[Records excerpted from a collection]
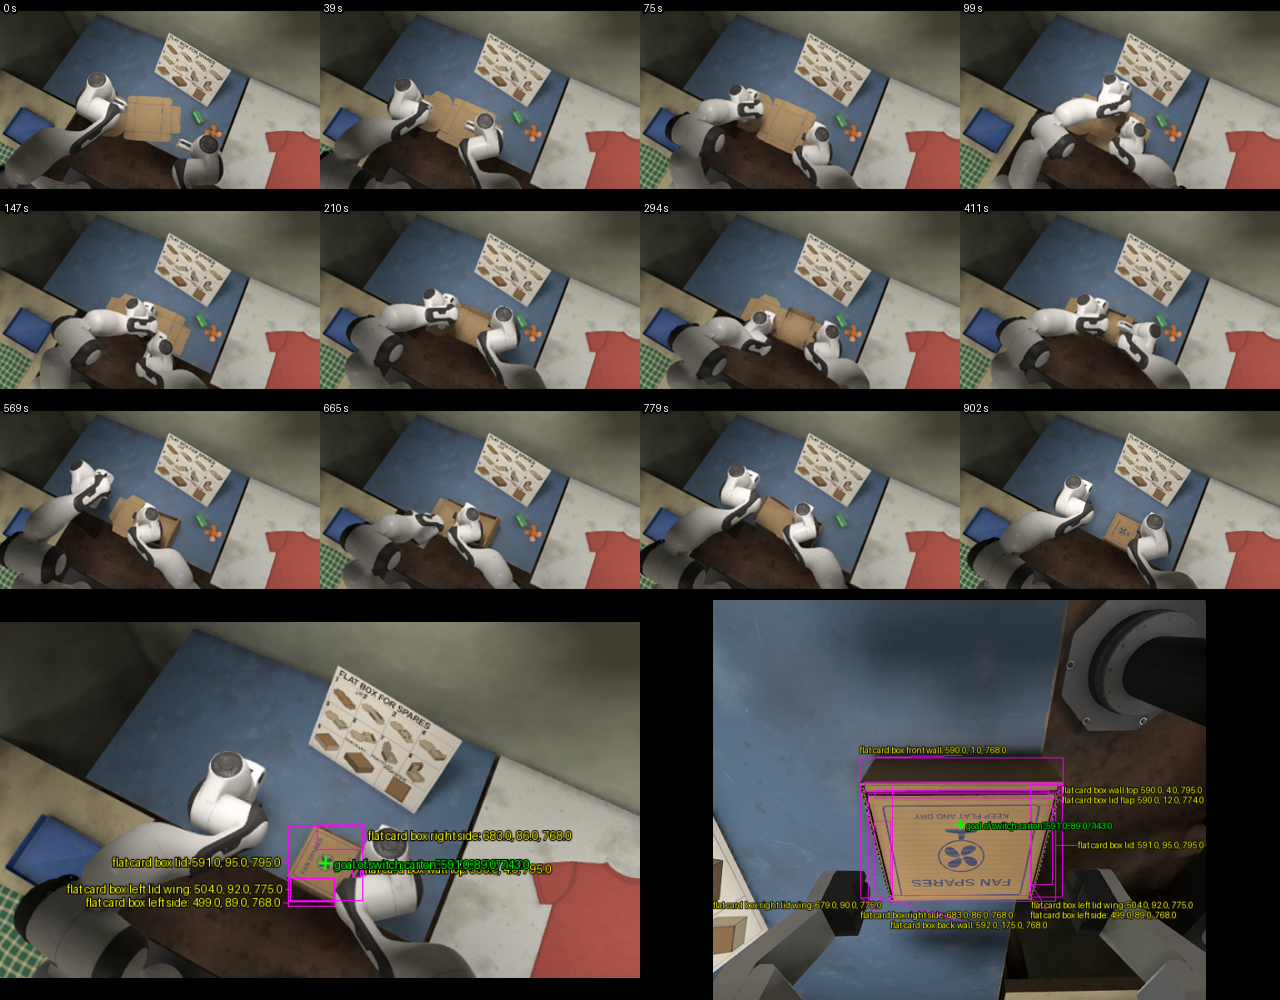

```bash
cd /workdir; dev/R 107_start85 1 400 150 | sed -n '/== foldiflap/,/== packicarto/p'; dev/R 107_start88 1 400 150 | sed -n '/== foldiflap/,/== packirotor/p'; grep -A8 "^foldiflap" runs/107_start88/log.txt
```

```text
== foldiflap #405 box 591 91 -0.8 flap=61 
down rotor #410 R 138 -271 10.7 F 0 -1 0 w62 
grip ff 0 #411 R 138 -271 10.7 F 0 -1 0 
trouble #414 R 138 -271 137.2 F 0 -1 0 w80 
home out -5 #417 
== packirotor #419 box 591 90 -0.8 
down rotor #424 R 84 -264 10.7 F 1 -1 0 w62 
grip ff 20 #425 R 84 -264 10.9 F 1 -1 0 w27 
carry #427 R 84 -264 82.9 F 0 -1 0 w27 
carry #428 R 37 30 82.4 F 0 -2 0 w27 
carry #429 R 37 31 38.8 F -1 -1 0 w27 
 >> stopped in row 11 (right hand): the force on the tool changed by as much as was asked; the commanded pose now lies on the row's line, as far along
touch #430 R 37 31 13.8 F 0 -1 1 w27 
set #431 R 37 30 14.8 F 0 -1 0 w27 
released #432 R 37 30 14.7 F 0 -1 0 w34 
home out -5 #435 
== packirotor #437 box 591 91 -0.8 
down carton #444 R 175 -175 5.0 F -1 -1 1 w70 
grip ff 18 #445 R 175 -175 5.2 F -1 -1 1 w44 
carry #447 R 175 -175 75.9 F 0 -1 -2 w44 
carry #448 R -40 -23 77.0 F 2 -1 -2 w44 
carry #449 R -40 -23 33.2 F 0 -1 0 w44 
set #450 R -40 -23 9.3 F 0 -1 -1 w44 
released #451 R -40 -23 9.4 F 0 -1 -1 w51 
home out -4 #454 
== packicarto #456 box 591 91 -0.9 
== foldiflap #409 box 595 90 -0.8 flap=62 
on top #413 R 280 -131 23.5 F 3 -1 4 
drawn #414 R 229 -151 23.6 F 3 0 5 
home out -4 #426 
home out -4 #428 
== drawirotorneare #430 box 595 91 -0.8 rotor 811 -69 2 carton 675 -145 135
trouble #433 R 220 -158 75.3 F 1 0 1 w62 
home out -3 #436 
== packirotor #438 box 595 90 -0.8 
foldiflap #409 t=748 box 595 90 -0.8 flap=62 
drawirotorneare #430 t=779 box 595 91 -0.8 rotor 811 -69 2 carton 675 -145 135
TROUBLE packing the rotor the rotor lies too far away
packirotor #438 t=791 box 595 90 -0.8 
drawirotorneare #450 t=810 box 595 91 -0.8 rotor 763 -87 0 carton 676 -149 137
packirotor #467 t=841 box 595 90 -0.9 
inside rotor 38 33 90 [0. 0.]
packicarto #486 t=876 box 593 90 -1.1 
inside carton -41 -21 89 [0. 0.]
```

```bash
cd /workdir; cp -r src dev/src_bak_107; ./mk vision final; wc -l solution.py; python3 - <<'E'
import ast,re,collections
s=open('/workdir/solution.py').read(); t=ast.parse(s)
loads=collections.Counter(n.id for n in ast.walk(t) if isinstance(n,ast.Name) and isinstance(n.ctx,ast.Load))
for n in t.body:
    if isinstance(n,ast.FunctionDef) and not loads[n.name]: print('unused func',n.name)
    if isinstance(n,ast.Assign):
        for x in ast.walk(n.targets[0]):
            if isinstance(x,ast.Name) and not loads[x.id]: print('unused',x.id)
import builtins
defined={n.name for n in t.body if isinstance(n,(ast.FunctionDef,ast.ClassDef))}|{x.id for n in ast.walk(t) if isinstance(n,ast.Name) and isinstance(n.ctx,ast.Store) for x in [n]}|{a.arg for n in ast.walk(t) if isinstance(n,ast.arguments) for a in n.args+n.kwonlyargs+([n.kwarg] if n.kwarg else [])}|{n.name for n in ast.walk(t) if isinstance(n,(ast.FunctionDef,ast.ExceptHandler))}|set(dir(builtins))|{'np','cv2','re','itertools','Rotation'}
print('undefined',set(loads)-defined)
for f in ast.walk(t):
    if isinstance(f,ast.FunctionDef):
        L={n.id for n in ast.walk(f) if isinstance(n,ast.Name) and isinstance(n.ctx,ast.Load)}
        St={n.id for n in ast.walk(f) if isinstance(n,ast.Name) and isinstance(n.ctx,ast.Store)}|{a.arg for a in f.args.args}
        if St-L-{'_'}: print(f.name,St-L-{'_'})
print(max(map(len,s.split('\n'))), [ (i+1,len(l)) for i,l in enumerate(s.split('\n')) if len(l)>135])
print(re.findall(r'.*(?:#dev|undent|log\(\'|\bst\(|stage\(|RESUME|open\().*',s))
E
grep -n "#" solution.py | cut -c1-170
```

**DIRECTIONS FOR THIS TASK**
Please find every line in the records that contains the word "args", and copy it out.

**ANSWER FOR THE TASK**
defined={n.name for n in t.body if isinstance(n,(ast.FunctionDef,ast.ClassDef))}|{x.id for n in ast.walk(t) if isinstance(n,ast.Name) and isinstance(n.ctx,ast.Store) for x in [n]}|{a.arg for n in ast.walk(t) if isinstance(n,ast.arguments) for a in n.args+n.kwonlyargs+([n.kwarg] if n.kwarg else [])}|{n.name for n in ast.walk(t) if isinstance(n,(ast.FunctionDef,ast.ExceptHandler))}|set(dir(builtins))|{'np','cv2','re','itertools','Rotation'}
        St={n.id for n in ast.walk(f) if isinstance(n,ast.Name) and isinstance(n.ctx,ast.Store)}|{a.arg for a in f.args.args}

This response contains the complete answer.